I recently read Morten Frederiksen's blog entry about implementing Source Content Descriptions as SPARQL queries in Redland and was quite interested. Especially the consideration that such queries could be automatically generated and the set of these queries you would want to ask is small and straight forward. Even more interesting was Morten's step-by-step walk-thru of how such queries would be translated to SQL queries on a Redland Triple store sitting on top of MySQL (my favorite RDBMS deployment for 4RDF as well).
However, I couldn't help but wonder how such a set of queries would be expressed in Versa (in my opinion, a language more aligned with the data model it queries than it's SQL-RDQL counter-parts). So below was my attempt to port the queries into versa:
Classes used in the store
SPARQL
SELECT DISTINCT ?Class WHERE { ?R rdf:type ?Class }
Versa
set(all() - rdf:type -> *)
Predicates that are used with instances of each class
SPARQL
SELECT DISTINCT ?Class, ?Property WHERE { ?R rdf:type ?Class . OPTIONAL { ?R ?Property ?Object . FILTER ?Property != rdf:type } }
Versa
difference( properties(set(all() - rdf:type -> *)), set(rdf:type) )
Do all instances of each class have a statement with each predicate?
It wasn't clear to me if the intent was to check if all classes have a statement with each predicate as specified by an ontology or to just count how many properties each class instance has. The latter interpretation is the one I went with (it's also simpler). This particular query will return a list of lists, each inner list consisting of two values: the URI of a distinct class instance and the number of distinct properties described in a statements about it (except rdf:type)
Versa
distribute( set(all() |- rdf:type -> *), '.', 'length( difference( properties(.), set(rdf:type) ) )' )
Is the type of object in a statement with each class/predicate combination always the same?

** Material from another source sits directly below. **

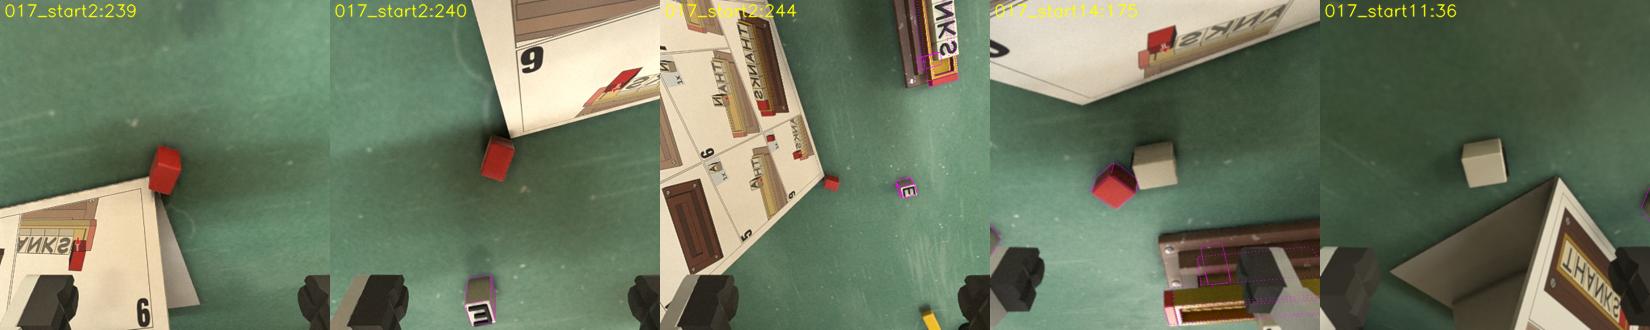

I wasn't clear on the intent of this query, either. I wasn't sure if he meant to ask this of the combination with all predicates defined in an ontology or all predicates on class instances in the graph being queried.
But there you have it.
NOTE: The use of the set function was in order to guarantee that only distinct values were returned and may have been used redundantly with functions and expressions that already account for duplication.